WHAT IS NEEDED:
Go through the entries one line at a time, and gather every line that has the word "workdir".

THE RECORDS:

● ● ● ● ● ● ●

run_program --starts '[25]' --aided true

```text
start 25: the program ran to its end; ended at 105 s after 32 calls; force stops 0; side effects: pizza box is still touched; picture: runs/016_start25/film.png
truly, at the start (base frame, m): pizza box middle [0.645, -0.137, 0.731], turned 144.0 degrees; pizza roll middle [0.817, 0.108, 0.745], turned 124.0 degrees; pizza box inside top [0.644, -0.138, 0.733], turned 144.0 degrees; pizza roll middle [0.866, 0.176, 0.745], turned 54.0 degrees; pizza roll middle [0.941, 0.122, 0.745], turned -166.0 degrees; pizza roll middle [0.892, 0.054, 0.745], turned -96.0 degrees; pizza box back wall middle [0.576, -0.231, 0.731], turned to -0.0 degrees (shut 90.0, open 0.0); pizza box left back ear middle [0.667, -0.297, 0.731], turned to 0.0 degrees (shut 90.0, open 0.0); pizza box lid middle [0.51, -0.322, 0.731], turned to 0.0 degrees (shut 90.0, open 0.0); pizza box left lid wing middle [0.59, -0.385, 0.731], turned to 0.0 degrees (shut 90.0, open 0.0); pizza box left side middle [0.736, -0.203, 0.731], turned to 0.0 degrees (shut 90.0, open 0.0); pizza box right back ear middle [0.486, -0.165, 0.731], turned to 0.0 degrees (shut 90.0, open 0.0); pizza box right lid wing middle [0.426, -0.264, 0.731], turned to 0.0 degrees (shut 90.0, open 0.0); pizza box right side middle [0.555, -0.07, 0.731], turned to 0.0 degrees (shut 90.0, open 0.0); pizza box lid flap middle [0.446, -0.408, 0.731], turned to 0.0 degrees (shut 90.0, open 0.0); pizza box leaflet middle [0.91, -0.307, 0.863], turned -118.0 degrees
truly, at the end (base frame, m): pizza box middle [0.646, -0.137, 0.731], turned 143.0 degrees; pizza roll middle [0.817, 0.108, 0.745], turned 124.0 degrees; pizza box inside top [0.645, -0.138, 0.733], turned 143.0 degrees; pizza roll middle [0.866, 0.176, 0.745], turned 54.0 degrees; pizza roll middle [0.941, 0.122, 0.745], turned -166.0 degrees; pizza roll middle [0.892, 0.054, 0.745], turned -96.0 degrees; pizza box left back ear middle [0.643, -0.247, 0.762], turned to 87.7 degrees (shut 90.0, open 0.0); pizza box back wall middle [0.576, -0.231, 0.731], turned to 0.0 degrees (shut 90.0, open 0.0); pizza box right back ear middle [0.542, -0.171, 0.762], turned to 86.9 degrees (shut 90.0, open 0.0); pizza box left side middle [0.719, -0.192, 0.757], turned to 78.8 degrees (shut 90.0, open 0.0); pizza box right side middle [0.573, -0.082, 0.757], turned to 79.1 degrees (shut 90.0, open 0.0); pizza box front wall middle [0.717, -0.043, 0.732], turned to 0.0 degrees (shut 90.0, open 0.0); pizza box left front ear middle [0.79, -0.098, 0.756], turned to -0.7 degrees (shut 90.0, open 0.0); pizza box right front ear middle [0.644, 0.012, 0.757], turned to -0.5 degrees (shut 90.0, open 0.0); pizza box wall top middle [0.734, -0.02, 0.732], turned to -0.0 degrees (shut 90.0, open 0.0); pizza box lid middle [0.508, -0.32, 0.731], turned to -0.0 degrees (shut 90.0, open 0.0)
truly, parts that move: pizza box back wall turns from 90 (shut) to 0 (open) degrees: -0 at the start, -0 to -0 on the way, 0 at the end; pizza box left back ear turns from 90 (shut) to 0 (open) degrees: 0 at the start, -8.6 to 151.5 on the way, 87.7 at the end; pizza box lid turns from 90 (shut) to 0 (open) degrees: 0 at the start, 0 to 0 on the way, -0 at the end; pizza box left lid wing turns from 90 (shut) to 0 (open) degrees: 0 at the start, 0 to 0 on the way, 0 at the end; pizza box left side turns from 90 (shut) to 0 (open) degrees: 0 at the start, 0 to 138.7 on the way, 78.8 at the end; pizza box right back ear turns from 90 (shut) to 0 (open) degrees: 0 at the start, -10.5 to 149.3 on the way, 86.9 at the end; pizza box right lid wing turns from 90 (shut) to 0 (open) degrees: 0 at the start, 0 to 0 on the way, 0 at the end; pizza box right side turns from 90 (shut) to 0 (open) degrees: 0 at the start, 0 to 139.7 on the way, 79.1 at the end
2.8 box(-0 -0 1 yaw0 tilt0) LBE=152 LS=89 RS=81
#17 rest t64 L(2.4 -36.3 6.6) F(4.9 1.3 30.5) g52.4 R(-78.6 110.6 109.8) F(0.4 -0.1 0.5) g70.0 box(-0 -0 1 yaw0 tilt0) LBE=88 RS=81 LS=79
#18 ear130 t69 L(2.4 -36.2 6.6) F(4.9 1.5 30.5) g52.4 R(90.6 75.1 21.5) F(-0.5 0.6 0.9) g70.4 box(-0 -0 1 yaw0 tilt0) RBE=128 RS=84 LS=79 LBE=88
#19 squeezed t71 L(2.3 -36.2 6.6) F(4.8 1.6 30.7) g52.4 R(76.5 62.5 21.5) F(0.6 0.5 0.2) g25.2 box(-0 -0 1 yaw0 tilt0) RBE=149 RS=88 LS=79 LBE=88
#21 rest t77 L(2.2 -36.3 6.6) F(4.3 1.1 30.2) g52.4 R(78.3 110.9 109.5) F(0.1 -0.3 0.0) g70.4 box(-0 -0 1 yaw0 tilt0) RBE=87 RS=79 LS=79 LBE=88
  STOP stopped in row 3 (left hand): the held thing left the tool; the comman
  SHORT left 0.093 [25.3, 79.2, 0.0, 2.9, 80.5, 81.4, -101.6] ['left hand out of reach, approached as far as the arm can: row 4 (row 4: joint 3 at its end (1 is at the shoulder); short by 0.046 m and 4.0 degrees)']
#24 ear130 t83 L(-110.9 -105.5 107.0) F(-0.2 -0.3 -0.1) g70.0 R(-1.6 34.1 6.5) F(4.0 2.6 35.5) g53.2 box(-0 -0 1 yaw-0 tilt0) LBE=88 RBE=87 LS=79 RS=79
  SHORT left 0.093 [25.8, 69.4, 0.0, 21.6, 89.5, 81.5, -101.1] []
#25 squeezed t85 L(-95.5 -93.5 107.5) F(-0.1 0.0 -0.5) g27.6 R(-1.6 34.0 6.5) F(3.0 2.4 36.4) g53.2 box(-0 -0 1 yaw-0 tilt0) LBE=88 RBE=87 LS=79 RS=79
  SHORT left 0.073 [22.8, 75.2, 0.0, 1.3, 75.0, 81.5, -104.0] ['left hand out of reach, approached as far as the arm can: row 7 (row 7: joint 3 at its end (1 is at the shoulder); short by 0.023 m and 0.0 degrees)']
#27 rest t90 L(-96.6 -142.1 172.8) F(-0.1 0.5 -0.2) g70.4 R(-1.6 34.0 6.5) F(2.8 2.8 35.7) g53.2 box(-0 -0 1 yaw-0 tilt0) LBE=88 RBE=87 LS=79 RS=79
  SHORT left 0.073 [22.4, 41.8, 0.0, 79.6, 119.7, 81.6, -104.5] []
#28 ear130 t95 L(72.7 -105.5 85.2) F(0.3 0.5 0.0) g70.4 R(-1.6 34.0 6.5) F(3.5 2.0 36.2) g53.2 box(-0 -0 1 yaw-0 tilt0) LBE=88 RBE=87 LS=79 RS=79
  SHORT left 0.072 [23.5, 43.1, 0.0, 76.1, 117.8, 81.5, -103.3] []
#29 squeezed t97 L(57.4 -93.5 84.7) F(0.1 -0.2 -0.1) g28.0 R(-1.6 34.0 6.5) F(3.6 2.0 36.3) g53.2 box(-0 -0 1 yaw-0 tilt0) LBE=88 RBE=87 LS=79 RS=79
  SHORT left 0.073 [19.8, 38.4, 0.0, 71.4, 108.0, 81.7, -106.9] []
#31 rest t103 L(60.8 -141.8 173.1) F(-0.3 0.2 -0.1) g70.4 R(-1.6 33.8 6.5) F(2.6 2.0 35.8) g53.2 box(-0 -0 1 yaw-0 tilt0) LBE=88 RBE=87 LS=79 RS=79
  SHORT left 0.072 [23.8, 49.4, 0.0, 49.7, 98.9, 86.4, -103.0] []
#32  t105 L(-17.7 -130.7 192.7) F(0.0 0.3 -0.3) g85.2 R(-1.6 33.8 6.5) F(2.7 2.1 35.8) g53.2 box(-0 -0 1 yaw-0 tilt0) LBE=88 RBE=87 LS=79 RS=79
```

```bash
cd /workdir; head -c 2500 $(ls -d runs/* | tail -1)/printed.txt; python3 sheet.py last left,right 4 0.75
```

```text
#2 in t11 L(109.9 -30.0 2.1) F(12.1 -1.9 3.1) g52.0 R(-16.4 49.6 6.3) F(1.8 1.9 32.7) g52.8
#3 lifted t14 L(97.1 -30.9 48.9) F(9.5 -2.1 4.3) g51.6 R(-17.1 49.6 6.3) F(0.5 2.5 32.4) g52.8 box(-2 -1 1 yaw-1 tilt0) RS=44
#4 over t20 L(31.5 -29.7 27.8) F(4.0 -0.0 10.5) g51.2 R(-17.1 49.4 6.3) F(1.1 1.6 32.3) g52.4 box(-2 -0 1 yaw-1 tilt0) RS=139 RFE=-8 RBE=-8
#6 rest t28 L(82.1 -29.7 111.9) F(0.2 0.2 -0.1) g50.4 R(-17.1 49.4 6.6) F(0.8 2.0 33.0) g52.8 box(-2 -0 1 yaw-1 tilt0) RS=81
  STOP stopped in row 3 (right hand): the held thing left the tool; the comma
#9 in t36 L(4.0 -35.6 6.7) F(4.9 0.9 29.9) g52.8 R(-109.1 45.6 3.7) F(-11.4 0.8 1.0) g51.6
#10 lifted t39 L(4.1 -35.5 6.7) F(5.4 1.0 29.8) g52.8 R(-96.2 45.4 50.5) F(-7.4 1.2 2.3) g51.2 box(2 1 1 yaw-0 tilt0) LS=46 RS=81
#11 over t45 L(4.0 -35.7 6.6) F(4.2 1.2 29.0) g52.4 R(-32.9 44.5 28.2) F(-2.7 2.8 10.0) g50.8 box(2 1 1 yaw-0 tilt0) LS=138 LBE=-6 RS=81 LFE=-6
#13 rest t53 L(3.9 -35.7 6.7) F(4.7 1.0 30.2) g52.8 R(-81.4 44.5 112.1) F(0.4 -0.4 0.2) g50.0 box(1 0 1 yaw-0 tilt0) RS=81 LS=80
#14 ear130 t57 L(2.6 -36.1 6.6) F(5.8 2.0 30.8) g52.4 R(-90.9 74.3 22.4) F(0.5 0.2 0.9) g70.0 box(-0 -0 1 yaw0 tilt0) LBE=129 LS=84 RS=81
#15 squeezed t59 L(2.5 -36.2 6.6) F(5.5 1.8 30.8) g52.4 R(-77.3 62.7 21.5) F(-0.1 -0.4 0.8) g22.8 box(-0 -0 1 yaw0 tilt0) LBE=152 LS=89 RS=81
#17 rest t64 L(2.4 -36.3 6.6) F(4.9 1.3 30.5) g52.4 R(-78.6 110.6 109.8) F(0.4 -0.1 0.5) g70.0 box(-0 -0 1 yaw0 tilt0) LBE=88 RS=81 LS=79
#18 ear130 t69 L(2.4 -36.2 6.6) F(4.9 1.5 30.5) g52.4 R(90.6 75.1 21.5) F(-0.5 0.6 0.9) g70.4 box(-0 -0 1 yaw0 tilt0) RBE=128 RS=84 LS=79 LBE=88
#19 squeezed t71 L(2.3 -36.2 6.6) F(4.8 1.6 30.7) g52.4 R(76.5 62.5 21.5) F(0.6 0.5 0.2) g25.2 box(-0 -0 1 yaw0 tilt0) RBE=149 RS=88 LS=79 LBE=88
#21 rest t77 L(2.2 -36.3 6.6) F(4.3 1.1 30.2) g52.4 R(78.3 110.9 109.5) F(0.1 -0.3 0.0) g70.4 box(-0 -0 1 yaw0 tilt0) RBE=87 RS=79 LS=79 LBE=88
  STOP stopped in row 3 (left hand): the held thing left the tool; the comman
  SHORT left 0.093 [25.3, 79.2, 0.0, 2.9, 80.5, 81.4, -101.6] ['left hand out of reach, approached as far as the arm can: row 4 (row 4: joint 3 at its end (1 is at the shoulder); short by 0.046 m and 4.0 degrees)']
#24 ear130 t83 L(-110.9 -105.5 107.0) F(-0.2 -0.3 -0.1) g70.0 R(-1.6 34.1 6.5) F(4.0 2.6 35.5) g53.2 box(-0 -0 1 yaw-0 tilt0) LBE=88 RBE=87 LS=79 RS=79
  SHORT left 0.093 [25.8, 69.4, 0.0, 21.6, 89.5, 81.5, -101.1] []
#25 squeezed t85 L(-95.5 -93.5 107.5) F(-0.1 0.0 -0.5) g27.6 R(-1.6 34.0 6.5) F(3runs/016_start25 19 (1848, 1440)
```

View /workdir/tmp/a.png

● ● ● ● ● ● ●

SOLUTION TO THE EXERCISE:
cd /workdir; head -c 2500 $(ls -d runs/* | tail -1)/printed.txt; python3 sheet.py last left,right 4 0.75
View /workdir/tmp/a.png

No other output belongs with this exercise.